REPUBLIKA.CO.ID, WASHINGTON -- Dalam kesaksiannya di hadapan House of Congress, diplomat Amerika Serikat (AS) William Taylor mengatakan Presiden Donald Trump menahan bantuan militer ke Ukraina, kecuali negara itu setuju menyelidiki keluarga kandidat calon presiden dari Partai Demokrat Joe Biden. Kesaksian ini menjadi keterangan baru dalam penyelidikan pemakzulan terhadap Trump.
Dalam pidatonya pembukaannya yang panjang, Rabu (23/10) Taylor menjelaskan Trump berjanji akan memberikan 'semua' yang diinginkan Presiden Ukraina Volodymyr Zelenskiy, termasuk bantuan penting untuk menghadapi Rusia dengan syarat Ukraina harus berjanji ke publik menyelidiki Demokrat. Selain itu, menyelidiki perusahaan yang memiliki hubungan dengan Hunter Biden, putra Joe Biden.

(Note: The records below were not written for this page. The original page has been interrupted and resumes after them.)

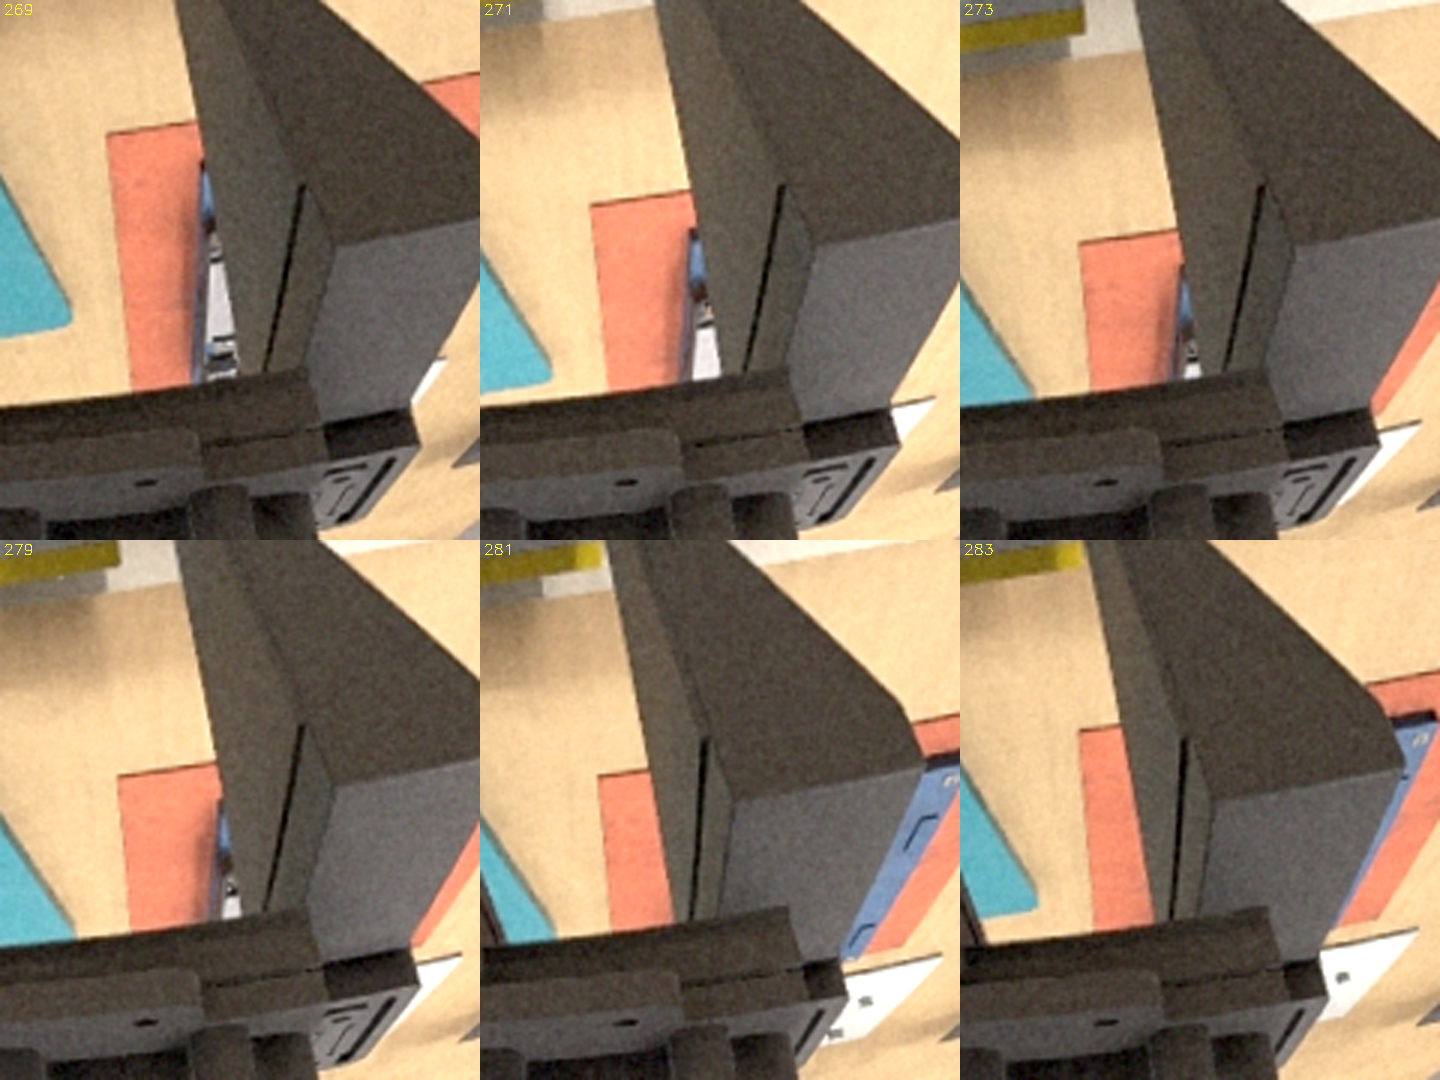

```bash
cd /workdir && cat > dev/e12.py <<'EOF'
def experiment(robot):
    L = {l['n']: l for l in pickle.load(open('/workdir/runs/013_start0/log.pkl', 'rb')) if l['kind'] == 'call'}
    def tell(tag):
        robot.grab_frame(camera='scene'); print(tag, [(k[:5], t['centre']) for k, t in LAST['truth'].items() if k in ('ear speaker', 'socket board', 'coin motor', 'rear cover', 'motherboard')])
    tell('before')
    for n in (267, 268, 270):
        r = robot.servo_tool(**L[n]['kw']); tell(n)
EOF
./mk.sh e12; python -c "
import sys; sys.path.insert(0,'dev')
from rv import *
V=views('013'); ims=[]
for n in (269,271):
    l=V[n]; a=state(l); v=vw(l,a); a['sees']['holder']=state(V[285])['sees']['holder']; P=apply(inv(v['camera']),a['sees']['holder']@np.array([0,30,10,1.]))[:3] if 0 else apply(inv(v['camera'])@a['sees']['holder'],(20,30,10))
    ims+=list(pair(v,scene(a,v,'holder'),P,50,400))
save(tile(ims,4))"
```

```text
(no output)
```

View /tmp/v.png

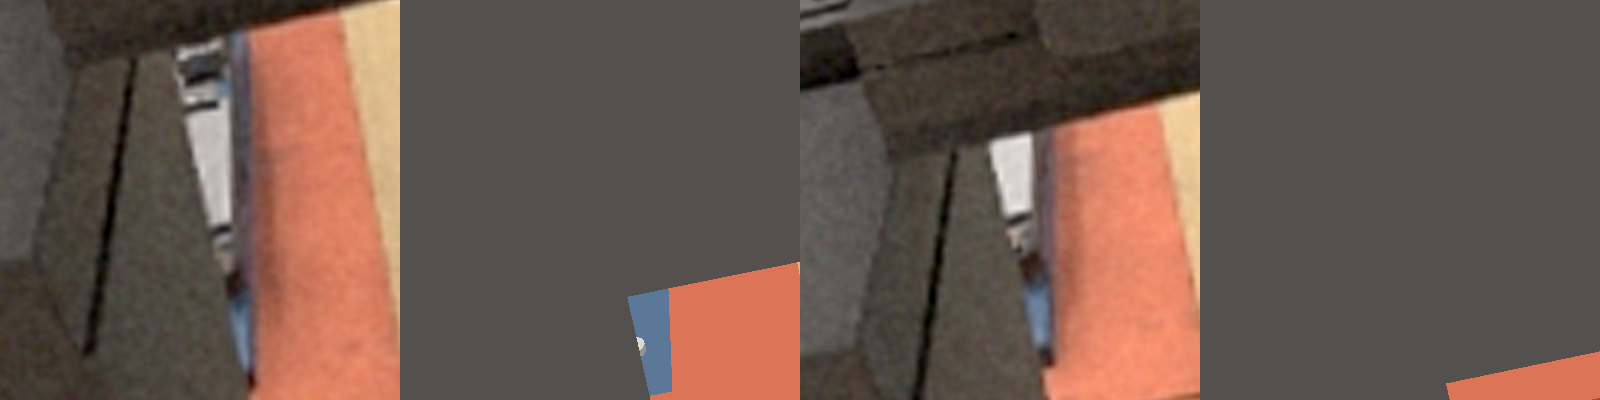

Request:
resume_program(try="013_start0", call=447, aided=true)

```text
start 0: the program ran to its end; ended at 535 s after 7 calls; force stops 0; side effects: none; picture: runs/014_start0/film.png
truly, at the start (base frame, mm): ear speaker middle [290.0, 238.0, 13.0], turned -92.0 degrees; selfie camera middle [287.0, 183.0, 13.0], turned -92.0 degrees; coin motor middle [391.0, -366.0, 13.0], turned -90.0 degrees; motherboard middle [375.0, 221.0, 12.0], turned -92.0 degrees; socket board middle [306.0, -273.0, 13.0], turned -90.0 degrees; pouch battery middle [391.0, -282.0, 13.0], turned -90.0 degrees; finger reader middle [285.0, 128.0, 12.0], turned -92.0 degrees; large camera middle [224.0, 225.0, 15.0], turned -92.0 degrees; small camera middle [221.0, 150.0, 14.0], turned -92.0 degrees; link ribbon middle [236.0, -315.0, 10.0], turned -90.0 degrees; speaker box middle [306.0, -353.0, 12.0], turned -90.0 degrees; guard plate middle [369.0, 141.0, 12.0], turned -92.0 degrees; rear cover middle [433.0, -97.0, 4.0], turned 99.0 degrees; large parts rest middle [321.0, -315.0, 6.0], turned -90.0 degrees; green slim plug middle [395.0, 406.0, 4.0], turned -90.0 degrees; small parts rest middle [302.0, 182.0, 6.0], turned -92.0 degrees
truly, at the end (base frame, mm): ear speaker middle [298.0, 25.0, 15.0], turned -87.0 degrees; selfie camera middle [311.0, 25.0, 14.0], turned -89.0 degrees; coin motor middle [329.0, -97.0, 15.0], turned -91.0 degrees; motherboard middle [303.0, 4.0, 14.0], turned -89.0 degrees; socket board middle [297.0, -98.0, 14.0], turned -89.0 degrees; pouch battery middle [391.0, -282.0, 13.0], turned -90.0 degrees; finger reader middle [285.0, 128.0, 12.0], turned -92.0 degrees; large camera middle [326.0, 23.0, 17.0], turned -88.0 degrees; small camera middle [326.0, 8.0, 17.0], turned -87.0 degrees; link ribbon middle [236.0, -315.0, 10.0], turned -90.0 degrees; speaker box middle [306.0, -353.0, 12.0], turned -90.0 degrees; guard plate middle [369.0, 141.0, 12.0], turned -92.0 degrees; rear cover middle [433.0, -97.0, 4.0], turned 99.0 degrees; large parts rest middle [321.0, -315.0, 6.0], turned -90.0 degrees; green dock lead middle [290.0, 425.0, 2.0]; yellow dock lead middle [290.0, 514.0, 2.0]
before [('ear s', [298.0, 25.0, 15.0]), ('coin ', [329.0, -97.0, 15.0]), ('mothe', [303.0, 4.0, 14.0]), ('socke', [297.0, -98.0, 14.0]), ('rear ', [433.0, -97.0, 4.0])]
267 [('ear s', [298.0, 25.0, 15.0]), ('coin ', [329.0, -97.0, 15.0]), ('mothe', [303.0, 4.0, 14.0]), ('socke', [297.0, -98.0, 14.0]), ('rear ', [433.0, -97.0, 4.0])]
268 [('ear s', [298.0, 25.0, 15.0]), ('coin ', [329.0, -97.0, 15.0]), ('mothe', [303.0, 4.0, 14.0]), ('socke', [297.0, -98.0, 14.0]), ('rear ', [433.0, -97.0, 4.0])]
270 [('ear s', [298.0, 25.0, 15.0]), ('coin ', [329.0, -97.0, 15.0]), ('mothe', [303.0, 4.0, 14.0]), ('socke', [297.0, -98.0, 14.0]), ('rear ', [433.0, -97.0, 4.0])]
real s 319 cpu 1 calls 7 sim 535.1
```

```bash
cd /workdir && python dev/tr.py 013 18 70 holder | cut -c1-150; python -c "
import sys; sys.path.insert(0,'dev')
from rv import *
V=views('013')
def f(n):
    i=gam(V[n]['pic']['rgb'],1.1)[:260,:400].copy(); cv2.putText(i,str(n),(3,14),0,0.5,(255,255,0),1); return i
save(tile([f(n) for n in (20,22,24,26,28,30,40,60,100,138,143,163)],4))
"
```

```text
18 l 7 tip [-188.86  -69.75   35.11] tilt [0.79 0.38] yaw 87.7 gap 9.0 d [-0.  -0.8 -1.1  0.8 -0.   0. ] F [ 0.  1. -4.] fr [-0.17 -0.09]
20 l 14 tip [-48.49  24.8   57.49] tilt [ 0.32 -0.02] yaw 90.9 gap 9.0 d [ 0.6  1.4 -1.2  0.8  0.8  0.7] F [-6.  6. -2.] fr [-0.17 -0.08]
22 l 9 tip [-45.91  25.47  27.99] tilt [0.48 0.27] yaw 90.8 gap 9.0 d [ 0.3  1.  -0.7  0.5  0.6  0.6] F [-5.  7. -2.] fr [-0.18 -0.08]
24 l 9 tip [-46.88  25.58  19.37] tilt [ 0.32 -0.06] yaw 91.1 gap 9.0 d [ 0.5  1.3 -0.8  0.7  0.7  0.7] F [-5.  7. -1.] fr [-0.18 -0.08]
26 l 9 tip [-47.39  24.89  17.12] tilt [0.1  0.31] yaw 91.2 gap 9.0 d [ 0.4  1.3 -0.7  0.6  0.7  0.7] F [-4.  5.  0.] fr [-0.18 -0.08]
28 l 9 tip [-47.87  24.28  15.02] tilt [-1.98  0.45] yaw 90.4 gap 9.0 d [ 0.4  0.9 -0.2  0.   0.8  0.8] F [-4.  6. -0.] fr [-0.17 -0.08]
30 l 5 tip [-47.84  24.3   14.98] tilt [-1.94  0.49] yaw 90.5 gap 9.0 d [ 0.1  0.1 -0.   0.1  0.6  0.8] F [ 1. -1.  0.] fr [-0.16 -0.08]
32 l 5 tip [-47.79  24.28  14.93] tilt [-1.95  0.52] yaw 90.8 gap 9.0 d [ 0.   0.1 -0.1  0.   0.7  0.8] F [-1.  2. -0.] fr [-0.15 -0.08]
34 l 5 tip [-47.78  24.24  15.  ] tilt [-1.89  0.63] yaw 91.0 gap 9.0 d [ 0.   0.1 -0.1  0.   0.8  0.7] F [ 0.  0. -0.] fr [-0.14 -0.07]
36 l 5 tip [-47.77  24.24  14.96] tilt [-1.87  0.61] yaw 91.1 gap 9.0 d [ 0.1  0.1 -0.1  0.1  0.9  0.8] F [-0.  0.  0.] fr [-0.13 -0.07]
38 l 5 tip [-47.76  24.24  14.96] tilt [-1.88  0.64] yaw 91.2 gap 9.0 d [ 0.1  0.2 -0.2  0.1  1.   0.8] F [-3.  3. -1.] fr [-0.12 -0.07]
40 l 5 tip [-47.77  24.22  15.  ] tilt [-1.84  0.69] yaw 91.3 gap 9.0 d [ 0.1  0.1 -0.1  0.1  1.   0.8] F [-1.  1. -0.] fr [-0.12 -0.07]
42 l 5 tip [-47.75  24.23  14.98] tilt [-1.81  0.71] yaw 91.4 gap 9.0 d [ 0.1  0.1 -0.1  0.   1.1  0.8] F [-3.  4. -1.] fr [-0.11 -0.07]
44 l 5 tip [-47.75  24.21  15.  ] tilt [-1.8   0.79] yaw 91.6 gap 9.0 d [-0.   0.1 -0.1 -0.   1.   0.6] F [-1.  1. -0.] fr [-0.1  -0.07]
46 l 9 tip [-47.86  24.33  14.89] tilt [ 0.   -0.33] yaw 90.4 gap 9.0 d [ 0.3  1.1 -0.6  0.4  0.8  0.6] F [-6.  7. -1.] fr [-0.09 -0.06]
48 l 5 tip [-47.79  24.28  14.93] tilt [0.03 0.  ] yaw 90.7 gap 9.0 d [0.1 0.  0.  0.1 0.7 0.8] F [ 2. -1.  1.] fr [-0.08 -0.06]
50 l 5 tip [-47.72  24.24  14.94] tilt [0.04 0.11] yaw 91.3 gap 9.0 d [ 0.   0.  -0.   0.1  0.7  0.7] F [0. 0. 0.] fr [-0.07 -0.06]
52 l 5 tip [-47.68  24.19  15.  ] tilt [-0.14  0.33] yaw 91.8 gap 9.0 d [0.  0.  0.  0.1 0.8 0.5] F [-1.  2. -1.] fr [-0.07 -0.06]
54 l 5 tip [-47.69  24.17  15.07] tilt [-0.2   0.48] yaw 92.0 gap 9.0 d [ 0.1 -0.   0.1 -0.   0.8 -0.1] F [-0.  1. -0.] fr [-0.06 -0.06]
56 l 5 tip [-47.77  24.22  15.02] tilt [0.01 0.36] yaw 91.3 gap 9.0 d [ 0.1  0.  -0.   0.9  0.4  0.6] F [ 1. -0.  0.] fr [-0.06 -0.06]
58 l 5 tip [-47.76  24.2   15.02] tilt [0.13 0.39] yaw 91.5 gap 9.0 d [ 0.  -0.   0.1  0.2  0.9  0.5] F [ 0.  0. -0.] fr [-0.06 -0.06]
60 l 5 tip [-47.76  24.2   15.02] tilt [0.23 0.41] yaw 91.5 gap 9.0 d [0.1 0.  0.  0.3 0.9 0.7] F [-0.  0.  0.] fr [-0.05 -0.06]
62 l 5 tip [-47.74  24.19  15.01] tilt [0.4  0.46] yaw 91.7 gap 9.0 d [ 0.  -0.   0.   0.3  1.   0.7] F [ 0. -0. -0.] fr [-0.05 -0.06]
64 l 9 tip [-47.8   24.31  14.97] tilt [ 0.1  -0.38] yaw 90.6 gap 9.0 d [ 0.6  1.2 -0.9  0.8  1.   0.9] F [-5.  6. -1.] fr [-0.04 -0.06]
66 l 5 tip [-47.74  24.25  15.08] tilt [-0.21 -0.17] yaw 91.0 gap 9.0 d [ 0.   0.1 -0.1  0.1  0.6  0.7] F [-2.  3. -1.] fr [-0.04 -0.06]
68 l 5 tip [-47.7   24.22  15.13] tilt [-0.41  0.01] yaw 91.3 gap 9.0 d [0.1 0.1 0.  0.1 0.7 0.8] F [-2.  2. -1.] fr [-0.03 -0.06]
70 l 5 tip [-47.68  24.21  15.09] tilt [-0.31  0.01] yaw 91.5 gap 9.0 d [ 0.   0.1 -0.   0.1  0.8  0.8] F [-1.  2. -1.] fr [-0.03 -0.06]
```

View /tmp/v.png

Taylor bersaksi, apa yang ia temukan di Kiev adalah saluran diplomatik tidak biasa yang dipimpin pengacara pribadi presiden, Rudy Giuliani. Ia menemukan 'situasi yang amat mengkhawatirkan' yang dapat mengikis hubungan AS dengan sekutu mereka di Eropa Timur dalam menghadapi agresi Rusia.
William Taylor adalah pelaksana tugas duta besar AS untuk Ukraina sementara atau biasa disebut Chargés d'affaires ad interim. Ia semakin khawatir ketika ia sadar Trump mencoba menempatkan presiden Ukraina yang baru terpilih ke 'kotak publik'.
"Saya merasa ada sesuatu yang ganjil," kata Taylor dalam kesaksiannya.
Ia menjelaskan, tiga orang pejabat Trump merencanakan sambungan telepon dengan Zelenskiy. Salah satunya Duta Besar Gordon Sondland yang ingin memastikan tidak ada yang mentranskrip atau mengawasi pembicaraan tersebut.
Anggota Parlemen AS terkejut mendengar kesaksian Taylor. Beberapa anggota Parlemen dari Partai Demokrat mengatakan kesaksian itu 'garis langsung' bukti adanya permintaan timbal balik atau quid pro quo yang menjadi pusat penyelidikan pemakzulan.
"Ini mengejutkan, sangat jelas hal itu dibutuhkan, bila Anda ingin bantuan, Anda harus membuat pernyataan ke publik," kata kata anggota House dari Partai Demokrat Karen Bass.
Anggota House dari Partai Demokrat lainnya, Dina Titus, mengatakan kesaksian itu membuktikan adanya permintaan timbal balik. "Kesaksian ini memperjelas apa yang tengah terjadi, dan ini adalah quid pro quo," kata Titus.